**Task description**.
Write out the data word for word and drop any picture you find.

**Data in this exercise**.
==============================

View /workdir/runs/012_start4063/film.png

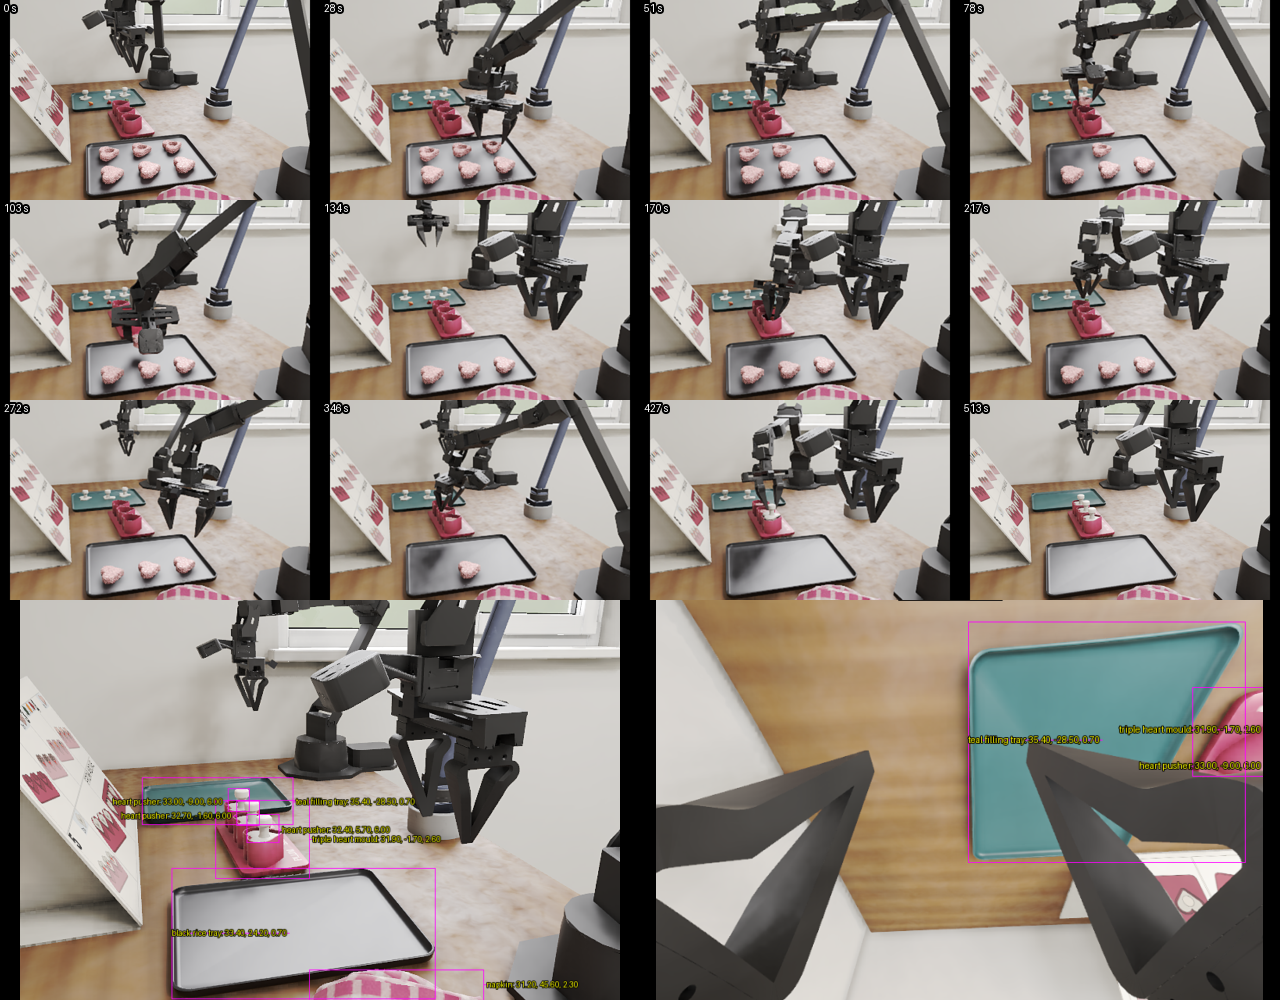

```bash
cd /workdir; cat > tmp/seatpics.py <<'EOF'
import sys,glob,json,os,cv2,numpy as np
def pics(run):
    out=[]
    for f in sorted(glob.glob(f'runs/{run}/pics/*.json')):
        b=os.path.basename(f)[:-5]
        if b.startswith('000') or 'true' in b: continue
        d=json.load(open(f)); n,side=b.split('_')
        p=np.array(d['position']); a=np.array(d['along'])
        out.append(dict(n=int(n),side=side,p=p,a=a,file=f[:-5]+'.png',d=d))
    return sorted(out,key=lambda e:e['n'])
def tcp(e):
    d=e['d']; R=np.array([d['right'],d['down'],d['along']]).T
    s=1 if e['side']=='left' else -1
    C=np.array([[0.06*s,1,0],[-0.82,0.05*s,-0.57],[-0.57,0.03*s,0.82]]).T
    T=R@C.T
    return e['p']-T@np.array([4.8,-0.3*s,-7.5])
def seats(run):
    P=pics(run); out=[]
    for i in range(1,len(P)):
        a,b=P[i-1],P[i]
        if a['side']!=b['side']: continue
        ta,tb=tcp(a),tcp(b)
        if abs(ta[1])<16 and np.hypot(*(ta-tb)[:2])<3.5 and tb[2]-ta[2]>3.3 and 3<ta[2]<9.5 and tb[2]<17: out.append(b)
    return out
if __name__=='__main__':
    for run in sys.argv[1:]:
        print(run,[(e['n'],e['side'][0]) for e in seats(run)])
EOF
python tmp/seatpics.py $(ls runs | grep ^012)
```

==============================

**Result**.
View /workdir/runs/012_start4063/film.png


```bash
cd /workdir; cat > tmp/seatpics.py <<'EOF'
import sys,glob,json,os,cv2,numpy as np
def pics(run):
    out=[]
    for f in sorted(glob.glob(f'runs/{run}/pics/*.json')):
        b=os.path.basename(f)[:-5]
        if b.startswith('000') or 'true' in b: continue
        d=json.load(open(f)); n,side=b.split('_')
        p=np.array(d['position']); a=np.array(d['along'])
        out.append(dict(n=int(n),side=side,p=p,a=a,file=f[:-5]+'.png',d=d))
    return sorted(out,key=lambda e:e['n'])
def tcp(e):
    d=e['d']; R=np.array([d['right'],d['down'],d['along']]).T
    s=1 if e['side']=='left' else -1
    C=np.array([[0.06*s,1,0],[-0.82,0.05*s,-0.57],[-0.57,0.03*s,0.82]]).T
    T=R@C.T
    return e['p']-T@np.array([4.8,-0.3*s,-7.5])
def seats(run):
    P=pics(run); out=[]
    for i in range(1,len(P)):
        a,b=P[i-1],P[i]
        if a['side']!=b['side']: continue
        ta,tb=tcp(a),tcp(b)
        if abs(ta[1])<16 and np.hypot(*(ta-tb)[:2])<3.5 and tb[2]-ta[2]>3.3 and 3<ta[2]<9.5 and tb[2]<17: out.append(b)
    return out
if __name__=='__main__':
    for run in sys.argv[1:]:
        print(run,[(e['n'],e['side'][0]) for e in seats(run)])
EOF
python tmp/seatpics.py $(ls runs | grep ^012)
```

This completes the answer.